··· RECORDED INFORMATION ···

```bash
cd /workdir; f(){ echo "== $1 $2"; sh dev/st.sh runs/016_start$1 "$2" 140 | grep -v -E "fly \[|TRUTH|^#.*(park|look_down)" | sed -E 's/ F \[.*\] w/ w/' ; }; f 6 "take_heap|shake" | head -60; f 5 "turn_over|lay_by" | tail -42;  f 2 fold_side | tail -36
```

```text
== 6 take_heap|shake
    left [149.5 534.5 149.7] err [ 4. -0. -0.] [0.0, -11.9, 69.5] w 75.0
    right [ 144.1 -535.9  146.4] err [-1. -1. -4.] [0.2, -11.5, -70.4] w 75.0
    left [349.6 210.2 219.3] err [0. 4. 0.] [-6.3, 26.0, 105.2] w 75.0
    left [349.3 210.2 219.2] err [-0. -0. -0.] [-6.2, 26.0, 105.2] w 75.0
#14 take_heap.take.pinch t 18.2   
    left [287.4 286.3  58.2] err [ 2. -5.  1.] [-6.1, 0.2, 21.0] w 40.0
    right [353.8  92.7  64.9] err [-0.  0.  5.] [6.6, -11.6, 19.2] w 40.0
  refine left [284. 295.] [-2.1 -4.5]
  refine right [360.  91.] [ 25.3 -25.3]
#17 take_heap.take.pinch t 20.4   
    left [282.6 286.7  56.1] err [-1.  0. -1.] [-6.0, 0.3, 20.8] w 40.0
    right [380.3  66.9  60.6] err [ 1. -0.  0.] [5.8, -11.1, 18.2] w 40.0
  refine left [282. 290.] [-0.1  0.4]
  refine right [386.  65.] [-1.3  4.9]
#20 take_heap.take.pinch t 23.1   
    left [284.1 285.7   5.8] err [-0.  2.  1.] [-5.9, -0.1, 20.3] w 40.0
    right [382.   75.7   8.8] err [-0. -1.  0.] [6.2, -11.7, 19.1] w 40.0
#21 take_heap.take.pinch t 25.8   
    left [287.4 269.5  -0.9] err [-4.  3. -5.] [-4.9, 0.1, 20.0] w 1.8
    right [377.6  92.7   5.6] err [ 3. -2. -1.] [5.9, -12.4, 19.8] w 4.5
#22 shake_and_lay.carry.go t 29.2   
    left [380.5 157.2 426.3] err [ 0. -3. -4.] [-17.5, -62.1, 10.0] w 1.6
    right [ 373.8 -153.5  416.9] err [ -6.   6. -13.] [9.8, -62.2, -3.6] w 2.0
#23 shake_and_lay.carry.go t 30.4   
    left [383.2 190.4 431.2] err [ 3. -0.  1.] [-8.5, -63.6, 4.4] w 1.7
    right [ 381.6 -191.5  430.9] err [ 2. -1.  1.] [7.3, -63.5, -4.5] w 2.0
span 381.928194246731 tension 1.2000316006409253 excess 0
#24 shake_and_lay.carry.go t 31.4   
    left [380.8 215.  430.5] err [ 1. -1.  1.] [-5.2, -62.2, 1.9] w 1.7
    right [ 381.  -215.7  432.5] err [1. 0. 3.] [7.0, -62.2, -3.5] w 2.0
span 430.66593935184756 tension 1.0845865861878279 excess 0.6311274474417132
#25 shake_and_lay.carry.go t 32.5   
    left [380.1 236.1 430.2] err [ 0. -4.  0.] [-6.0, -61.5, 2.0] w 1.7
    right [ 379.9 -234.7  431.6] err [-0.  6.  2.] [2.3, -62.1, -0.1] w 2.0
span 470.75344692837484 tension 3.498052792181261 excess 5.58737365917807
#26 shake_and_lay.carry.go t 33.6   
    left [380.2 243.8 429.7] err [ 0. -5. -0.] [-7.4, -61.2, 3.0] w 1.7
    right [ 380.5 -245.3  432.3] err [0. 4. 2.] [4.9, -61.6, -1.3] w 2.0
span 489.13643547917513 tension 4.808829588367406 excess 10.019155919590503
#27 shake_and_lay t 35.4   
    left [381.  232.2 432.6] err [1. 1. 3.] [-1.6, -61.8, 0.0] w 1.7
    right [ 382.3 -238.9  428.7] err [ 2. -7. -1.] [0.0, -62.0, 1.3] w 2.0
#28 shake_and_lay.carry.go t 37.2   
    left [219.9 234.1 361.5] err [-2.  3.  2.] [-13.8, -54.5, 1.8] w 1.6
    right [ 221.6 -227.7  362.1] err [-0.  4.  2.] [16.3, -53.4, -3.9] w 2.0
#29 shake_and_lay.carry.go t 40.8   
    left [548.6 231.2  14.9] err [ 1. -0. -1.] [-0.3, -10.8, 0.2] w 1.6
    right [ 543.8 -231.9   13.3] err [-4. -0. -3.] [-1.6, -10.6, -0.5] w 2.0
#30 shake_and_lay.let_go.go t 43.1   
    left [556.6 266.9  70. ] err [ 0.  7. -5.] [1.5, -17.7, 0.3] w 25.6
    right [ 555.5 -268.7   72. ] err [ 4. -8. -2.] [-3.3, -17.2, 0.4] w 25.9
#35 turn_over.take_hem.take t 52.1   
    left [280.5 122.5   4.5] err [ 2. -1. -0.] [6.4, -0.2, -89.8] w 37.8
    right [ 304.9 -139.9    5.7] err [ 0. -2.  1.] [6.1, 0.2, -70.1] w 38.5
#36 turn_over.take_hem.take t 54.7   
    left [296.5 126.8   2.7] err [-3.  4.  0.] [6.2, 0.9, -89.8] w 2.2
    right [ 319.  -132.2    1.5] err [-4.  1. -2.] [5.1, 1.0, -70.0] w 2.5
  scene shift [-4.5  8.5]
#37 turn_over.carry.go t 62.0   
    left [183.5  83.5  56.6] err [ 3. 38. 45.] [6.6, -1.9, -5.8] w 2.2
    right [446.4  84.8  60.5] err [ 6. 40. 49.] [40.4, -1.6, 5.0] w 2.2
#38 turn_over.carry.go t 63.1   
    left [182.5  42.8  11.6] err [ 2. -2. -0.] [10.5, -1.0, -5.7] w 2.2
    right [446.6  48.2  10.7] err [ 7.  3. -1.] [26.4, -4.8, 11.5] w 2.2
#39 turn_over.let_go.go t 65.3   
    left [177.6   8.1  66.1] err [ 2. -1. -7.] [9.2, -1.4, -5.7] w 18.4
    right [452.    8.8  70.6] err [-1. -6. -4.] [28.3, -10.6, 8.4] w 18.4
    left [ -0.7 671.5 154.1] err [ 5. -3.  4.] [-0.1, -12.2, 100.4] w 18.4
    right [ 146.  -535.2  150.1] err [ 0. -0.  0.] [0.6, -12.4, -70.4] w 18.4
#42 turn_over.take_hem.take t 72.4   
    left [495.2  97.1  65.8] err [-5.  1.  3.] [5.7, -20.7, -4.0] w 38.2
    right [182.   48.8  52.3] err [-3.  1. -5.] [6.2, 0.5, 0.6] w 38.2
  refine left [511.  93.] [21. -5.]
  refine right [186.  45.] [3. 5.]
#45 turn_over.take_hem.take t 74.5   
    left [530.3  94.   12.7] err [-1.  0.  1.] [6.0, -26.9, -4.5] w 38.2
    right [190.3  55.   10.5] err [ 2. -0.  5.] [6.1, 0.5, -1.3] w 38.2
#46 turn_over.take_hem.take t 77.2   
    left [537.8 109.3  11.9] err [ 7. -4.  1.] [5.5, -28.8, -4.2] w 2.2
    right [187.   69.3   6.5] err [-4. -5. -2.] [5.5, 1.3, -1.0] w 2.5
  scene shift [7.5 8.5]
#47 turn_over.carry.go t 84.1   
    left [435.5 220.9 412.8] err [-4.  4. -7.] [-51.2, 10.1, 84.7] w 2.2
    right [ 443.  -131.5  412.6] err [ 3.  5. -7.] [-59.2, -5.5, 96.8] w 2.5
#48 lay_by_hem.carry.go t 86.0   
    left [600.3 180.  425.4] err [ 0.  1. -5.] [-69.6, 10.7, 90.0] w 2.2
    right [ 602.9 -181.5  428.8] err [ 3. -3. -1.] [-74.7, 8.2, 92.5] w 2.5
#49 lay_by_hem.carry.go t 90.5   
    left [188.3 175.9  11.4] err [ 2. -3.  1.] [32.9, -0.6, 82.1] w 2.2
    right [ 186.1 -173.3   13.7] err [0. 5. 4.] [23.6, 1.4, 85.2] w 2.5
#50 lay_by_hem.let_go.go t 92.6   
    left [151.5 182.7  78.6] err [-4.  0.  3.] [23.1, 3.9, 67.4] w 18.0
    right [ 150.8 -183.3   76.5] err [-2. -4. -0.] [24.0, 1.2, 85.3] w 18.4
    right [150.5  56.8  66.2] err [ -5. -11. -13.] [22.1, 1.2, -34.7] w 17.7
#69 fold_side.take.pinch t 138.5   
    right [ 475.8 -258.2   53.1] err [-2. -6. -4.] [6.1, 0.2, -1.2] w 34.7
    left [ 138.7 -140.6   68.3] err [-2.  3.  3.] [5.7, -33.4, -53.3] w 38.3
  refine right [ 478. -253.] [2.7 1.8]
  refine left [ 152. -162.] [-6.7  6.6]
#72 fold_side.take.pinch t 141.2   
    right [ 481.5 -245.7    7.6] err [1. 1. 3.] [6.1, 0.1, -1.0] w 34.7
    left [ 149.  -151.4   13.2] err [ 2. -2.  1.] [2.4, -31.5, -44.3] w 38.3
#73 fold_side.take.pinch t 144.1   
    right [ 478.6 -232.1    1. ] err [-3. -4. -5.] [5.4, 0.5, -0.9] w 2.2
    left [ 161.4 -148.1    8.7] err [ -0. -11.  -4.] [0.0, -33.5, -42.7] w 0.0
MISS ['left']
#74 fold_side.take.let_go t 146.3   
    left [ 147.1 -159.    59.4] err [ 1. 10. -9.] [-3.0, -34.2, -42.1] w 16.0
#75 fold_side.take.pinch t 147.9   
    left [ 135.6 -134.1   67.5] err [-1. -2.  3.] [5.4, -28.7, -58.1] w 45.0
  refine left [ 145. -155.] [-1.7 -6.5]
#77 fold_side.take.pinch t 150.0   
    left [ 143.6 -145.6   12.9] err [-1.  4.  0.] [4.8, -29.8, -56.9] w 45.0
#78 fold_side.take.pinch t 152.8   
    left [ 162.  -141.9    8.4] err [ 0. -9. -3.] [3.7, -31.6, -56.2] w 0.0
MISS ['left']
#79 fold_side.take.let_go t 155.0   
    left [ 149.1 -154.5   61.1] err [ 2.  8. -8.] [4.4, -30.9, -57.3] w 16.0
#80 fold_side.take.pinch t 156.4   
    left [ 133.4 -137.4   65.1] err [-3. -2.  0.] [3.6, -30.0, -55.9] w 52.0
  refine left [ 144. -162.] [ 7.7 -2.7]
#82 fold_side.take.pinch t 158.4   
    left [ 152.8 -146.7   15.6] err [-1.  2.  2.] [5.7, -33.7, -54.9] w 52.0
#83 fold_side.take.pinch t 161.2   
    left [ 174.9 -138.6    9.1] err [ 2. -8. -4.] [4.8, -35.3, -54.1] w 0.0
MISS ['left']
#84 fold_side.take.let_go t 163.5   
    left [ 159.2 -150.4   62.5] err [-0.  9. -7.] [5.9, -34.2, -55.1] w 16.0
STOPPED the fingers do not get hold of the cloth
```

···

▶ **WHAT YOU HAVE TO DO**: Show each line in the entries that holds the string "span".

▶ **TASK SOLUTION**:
span 381.928194246731 tension 1.2000316006409253 excess 0
span 430.66593935184756 tension 1.0845865861878279 excess 0.6311274474417132
span 470.75344692837484 tension 3.498052792181261 excess 5.58737365917807
span 489.13643547917513 tension 4.808829588367406 excess 10.019155919590503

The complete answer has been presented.